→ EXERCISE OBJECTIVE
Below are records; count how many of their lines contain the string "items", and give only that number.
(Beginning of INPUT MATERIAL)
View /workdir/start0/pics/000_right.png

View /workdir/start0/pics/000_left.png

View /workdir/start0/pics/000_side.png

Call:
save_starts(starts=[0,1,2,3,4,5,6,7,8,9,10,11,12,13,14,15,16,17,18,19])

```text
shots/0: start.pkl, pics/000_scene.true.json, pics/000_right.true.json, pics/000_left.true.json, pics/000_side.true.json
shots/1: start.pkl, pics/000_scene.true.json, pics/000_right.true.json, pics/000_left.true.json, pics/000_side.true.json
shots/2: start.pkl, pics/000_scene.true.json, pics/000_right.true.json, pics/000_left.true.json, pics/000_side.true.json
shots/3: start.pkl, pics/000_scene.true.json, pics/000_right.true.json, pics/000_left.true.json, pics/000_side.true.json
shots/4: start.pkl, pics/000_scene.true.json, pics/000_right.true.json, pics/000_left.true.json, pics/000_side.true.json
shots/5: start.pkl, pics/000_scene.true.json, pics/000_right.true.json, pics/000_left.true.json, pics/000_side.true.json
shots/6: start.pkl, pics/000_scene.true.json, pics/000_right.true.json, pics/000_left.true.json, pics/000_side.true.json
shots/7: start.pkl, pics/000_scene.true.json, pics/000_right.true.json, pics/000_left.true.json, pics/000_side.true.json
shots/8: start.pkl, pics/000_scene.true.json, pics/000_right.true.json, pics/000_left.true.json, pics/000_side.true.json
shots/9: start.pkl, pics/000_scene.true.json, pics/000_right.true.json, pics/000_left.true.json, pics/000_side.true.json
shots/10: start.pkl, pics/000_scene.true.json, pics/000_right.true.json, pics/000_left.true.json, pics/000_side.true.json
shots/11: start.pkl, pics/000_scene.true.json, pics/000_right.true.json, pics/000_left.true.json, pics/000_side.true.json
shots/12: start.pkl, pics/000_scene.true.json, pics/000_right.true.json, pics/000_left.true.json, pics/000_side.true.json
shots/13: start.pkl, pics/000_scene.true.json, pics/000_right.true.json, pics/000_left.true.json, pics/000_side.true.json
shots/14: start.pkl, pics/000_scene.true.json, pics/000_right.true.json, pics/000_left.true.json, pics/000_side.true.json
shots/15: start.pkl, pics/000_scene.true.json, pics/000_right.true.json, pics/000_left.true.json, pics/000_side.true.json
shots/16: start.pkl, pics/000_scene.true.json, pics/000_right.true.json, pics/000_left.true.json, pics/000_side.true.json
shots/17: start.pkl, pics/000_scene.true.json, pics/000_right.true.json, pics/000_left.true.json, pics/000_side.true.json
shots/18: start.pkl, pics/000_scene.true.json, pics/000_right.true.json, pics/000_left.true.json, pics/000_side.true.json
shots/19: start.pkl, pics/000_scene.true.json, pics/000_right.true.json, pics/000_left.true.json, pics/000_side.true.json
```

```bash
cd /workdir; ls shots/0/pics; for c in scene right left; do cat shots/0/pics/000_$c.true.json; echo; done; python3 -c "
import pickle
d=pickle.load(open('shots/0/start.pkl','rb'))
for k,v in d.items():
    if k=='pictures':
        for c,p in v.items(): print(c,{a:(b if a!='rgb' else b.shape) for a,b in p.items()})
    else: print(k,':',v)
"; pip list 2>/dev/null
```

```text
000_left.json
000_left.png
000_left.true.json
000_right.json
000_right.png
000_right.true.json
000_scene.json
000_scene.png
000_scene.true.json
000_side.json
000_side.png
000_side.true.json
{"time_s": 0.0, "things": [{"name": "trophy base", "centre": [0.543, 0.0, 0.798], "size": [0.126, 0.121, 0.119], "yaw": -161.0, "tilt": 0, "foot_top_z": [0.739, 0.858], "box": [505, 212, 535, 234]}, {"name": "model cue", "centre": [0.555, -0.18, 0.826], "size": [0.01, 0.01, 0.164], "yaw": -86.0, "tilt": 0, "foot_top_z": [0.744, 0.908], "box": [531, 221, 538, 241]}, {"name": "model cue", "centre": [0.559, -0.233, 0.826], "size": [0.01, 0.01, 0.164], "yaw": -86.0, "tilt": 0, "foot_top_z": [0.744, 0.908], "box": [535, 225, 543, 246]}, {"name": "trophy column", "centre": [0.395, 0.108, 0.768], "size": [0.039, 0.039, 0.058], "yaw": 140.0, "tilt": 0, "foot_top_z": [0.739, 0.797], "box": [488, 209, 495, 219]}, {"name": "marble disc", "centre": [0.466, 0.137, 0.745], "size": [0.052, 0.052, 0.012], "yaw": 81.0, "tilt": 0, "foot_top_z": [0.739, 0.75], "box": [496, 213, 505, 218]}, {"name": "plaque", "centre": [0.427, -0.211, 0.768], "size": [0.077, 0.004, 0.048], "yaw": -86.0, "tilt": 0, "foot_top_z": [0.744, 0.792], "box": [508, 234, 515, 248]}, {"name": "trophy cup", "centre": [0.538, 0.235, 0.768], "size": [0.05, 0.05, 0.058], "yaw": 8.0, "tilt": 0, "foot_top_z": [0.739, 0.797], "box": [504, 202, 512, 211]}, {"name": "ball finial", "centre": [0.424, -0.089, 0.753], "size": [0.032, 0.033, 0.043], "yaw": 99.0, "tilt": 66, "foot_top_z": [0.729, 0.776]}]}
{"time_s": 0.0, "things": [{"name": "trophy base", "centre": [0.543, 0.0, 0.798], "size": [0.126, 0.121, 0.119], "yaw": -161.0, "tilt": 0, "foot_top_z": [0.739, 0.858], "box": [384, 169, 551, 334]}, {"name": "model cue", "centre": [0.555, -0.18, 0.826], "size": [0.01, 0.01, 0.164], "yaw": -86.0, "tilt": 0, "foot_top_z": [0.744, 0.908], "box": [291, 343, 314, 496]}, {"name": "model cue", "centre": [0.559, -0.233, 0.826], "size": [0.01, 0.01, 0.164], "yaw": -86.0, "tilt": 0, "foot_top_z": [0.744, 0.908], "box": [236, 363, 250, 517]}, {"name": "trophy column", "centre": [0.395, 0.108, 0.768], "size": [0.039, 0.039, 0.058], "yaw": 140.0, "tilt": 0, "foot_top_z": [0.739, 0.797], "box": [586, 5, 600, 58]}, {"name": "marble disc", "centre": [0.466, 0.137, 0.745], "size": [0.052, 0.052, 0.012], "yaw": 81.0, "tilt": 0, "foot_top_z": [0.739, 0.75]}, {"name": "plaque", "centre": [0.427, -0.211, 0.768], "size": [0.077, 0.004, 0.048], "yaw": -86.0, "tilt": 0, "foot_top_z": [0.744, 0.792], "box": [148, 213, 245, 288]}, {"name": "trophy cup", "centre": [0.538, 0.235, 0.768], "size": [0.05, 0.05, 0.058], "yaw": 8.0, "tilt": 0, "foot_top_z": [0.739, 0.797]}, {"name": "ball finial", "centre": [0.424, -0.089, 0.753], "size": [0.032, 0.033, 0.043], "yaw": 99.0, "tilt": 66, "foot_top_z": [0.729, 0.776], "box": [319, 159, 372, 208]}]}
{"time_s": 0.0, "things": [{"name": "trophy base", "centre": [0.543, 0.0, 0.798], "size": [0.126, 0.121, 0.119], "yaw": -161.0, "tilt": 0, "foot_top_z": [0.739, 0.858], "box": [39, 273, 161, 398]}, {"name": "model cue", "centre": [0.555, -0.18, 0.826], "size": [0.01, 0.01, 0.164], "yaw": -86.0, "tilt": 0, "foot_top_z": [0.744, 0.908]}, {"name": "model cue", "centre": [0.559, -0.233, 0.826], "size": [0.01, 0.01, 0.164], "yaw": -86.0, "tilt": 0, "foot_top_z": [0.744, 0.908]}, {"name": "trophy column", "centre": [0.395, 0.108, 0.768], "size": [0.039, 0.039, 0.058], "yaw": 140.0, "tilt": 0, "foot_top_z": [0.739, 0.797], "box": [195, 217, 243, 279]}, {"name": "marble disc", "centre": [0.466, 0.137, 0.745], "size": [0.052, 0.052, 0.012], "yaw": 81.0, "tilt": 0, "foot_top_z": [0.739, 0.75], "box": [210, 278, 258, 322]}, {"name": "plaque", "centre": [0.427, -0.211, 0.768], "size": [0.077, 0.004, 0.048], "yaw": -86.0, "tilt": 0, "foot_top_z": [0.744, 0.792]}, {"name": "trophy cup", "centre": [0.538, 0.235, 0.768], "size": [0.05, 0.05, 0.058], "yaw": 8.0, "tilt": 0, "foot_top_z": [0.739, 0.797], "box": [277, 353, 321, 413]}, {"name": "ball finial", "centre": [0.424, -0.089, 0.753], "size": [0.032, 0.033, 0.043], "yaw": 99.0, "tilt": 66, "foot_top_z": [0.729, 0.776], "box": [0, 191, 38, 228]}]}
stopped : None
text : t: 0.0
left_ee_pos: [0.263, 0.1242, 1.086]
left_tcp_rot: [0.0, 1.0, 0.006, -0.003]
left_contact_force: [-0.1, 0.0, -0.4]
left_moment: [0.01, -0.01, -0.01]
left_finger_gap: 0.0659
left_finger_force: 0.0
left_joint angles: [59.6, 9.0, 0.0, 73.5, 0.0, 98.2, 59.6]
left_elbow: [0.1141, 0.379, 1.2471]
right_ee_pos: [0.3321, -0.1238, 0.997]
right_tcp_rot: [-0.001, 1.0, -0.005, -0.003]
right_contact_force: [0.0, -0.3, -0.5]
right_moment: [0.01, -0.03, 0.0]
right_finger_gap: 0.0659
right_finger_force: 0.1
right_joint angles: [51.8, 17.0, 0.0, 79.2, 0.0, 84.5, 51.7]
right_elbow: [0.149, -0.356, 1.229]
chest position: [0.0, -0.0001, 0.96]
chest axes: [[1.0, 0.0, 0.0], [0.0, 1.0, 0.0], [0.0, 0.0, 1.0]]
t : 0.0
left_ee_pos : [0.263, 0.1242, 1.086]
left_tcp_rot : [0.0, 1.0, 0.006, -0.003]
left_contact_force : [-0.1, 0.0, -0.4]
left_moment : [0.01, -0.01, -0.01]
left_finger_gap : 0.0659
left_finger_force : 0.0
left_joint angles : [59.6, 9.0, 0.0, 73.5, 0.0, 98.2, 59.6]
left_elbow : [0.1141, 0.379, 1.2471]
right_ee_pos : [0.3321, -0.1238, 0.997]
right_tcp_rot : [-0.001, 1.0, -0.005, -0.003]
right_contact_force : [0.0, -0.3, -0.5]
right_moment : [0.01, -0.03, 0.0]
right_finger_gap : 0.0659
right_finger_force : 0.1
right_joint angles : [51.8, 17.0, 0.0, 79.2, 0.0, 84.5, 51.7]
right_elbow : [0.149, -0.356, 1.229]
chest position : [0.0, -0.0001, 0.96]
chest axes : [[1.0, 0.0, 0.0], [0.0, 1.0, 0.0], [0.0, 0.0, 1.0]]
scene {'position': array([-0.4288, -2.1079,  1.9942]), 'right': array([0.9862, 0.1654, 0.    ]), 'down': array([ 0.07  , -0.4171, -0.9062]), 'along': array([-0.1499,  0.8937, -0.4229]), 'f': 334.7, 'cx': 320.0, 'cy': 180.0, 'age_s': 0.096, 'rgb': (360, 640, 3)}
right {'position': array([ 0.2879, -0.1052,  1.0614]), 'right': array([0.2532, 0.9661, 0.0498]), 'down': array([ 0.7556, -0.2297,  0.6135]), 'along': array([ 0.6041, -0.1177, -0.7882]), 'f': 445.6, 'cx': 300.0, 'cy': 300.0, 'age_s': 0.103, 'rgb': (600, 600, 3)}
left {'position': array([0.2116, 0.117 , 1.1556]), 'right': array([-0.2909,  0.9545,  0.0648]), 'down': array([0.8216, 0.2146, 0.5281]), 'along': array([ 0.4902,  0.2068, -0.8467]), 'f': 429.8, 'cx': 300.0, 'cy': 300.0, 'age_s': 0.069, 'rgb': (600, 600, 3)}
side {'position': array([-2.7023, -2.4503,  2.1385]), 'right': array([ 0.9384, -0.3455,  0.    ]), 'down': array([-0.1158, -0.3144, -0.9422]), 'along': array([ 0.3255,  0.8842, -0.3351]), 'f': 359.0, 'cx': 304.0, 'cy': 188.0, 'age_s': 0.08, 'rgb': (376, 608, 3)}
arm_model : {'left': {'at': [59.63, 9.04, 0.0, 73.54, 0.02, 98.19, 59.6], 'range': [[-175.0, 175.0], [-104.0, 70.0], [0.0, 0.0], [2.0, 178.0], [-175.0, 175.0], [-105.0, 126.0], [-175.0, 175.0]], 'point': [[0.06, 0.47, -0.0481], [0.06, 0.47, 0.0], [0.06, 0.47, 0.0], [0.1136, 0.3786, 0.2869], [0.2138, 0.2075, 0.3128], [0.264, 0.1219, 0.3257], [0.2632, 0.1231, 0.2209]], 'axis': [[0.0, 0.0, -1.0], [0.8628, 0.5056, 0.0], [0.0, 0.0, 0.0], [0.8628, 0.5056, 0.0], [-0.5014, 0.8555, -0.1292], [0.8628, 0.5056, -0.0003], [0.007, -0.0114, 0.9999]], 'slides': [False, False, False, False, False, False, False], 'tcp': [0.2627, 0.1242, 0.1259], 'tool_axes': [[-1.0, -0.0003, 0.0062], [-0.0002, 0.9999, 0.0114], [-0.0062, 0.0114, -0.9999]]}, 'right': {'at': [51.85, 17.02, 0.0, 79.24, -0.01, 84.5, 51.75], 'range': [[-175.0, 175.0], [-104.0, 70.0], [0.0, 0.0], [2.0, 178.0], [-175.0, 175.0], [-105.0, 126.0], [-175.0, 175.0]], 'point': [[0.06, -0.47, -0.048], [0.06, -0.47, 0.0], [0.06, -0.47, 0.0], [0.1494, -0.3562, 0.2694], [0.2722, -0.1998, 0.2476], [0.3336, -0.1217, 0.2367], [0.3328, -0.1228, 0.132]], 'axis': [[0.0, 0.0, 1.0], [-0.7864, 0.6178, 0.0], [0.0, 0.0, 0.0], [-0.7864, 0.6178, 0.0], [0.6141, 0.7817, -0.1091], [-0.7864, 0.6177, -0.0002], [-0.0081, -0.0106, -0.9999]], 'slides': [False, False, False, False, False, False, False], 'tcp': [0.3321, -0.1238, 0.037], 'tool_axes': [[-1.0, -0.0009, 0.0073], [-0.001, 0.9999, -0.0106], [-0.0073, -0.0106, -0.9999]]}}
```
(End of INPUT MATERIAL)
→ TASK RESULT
2